The FCC has gotten an earful in the past couple of weeks on its consideration of whether to extend program-access rules for another five years. The agency must decide by October, and while the Democrat-led FCC is likely to extend those rules, a federal appeals court could get the last word.

The program-access rules require that cable operator-owned programming networks be made available to satellite and wired competitors.
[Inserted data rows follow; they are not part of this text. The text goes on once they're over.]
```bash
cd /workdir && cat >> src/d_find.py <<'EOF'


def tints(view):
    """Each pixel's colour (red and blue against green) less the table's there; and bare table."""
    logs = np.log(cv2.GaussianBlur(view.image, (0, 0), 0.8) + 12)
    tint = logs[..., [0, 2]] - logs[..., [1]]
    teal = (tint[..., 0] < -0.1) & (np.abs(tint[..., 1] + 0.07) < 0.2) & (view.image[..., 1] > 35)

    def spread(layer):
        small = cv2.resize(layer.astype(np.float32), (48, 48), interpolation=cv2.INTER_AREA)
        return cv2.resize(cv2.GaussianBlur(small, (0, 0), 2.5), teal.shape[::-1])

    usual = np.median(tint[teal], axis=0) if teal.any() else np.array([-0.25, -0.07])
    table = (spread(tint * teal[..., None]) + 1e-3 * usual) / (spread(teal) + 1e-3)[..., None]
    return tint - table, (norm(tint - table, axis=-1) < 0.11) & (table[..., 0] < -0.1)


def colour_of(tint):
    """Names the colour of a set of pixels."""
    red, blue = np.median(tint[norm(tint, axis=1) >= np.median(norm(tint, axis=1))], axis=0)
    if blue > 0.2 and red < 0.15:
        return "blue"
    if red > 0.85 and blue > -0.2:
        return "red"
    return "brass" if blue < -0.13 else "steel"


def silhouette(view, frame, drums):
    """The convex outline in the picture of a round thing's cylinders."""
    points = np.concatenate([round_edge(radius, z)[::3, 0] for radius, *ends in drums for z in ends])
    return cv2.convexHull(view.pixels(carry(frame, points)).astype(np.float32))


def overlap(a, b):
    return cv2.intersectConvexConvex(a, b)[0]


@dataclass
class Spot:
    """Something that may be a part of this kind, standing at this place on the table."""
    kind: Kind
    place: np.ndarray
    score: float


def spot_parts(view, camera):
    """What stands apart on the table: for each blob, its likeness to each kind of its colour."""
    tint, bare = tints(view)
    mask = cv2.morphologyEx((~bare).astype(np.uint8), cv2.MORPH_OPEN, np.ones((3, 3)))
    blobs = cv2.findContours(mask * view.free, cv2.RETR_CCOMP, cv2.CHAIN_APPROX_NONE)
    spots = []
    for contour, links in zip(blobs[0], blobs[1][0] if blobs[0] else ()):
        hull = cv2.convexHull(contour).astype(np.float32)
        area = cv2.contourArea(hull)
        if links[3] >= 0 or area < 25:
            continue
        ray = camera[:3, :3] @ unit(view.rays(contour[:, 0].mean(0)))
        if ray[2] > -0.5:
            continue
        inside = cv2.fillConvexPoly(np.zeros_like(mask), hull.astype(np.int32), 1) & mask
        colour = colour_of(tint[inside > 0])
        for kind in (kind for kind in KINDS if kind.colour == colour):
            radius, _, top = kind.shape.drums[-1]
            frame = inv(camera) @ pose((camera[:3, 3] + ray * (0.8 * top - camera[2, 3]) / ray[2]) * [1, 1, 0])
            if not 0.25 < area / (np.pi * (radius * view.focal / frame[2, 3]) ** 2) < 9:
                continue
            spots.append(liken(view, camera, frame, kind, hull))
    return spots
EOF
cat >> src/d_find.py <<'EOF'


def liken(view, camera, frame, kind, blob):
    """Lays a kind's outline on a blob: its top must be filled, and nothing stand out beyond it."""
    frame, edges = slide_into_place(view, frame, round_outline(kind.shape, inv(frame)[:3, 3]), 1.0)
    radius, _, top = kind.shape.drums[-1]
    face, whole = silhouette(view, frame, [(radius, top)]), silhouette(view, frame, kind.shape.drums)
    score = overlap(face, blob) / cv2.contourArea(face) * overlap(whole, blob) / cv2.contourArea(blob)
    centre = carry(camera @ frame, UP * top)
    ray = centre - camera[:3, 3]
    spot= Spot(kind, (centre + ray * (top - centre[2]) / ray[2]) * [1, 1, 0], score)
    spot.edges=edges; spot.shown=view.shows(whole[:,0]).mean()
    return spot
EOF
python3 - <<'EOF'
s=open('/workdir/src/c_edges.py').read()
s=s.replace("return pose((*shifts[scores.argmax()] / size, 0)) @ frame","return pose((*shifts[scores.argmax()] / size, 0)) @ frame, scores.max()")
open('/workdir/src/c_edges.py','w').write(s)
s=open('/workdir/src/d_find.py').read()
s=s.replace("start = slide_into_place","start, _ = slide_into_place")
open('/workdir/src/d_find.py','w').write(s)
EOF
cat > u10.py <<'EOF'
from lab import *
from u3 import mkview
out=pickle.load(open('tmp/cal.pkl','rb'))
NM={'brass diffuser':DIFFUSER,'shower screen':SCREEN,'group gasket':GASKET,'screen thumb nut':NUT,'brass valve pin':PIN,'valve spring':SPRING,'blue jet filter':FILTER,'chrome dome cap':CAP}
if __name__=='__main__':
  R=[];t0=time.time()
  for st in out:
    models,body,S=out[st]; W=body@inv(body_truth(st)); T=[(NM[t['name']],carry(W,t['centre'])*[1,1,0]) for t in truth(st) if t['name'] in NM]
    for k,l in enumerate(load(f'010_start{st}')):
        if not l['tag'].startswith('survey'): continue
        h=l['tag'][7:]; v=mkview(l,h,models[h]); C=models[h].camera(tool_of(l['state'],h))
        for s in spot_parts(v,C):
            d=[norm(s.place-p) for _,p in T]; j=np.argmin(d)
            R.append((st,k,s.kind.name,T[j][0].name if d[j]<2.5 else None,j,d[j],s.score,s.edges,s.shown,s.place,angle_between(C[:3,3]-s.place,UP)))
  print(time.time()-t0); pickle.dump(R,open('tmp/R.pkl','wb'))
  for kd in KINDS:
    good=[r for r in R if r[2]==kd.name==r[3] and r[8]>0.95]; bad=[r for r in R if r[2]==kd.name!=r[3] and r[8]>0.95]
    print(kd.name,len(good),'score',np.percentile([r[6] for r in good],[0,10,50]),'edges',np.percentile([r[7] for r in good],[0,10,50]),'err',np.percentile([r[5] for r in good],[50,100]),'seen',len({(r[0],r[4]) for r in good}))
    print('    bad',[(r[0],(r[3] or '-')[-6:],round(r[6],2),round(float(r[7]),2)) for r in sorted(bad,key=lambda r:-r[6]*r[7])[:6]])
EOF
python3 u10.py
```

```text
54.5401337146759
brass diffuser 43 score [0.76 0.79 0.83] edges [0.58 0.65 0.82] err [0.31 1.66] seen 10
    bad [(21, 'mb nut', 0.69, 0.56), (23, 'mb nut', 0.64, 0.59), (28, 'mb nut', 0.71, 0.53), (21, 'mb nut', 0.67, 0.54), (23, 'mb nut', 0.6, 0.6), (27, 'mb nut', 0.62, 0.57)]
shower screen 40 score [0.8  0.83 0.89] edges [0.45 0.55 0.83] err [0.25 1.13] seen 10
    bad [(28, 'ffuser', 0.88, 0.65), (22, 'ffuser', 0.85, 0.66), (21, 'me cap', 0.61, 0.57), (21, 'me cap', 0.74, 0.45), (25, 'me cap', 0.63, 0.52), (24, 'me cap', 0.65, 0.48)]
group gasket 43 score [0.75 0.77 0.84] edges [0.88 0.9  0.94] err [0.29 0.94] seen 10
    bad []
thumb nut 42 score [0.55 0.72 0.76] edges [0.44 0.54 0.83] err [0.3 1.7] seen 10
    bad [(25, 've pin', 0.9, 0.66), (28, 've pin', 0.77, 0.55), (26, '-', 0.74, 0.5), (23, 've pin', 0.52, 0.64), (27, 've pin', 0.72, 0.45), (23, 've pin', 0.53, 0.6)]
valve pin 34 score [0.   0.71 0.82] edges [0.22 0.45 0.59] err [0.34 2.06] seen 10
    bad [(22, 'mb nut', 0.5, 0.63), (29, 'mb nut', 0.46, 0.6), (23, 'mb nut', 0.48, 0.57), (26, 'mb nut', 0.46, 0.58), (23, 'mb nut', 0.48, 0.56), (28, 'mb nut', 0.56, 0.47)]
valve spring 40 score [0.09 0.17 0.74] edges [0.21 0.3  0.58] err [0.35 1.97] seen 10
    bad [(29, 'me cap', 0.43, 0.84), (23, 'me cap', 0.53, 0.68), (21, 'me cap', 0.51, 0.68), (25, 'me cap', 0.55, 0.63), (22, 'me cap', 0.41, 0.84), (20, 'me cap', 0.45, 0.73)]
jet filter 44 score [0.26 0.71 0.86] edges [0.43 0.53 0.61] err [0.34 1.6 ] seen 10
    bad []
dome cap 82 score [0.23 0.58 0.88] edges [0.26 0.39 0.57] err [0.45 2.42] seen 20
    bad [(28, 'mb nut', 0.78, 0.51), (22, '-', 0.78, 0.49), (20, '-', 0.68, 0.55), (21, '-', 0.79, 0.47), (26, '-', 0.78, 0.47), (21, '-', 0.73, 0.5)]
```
Along with the programcarriage rule, the access rules are 1992-era regulations of what was then, essentially, the only multichannel game in town.

Major cable operators, represented by the National Cable & Telecommunications Association, say the game has changed, and the rules need to be gone.

The American Cable Association, whose members are typically the independents seeking access to unaffiliated programming, has been strongly defending the rules and asked the FCC in a recent filing to expand its view of programming deals. In a letter to the FCC two weeks ago, CBS and Fox said that would make every programming contract a potential target for FCC discovery.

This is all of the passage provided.